Related Work & Insights¶
- vs. Sycophancy (Laban 2024): Previous works used social pressure probes; this work isolates the content effect.
- vs. Argumentation Challenges (Kim & Khashabi 2025): While some reported detail always increases susceptibility, this work finds length effects are model-dependent.
- vs. Multi-agent Debate (Kraidia 2026): This work provides a controlled version of how sources affect consensus, quantifying that the "target model" identity explains far more variance than the "source model."
Rating¶
- Novelty: ⭐⭐⭐⭐⭐ Decouples social pressure from logic; establishes stability as a distinct metric.

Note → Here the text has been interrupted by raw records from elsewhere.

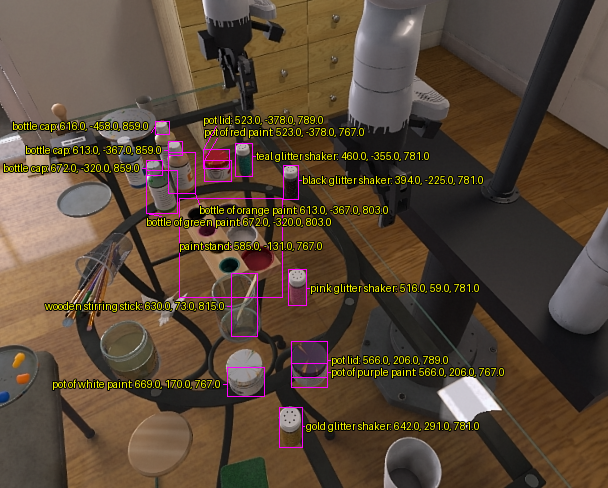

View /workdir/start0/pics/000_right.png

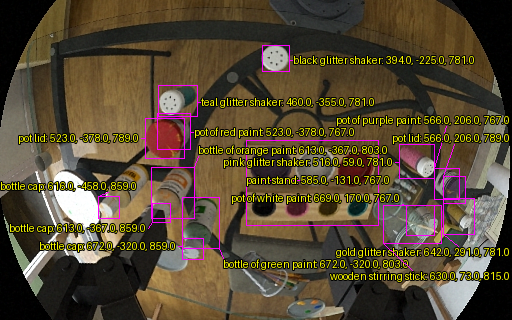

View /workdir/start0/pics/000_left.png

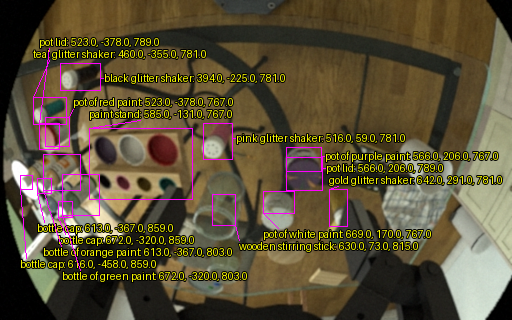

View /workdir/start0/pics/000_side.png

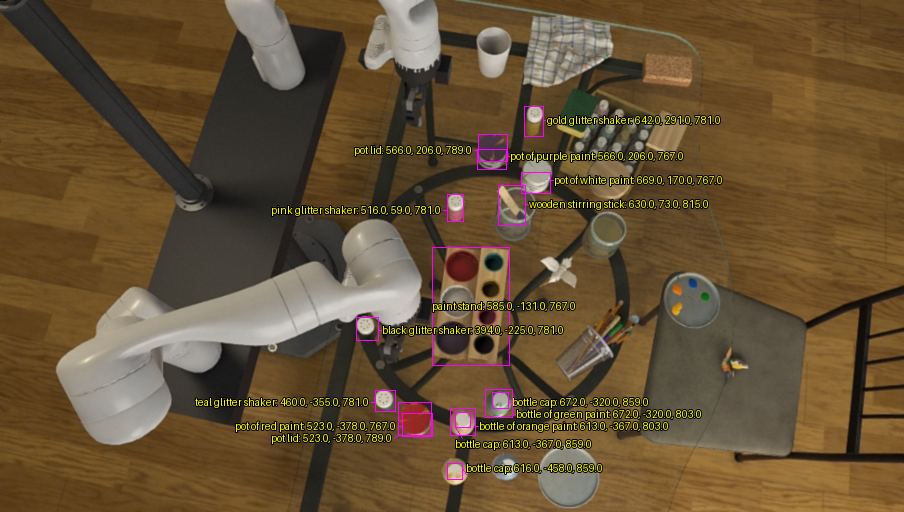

- Experimental Thoroughness: ⭐⭐⭐⭐⭐ Extensive cross-model and multi-factor evaluations with rigorous statistical clustering.
- Writing Quality: ⭐⭐⭐⭐ Clear definitions and findings, though high acronym density requires careful reading.
- Value: ⭐⭐⭐⭐⭐ MaxFlip and the protocol provide reusable resources for evaluating adversarial robustness.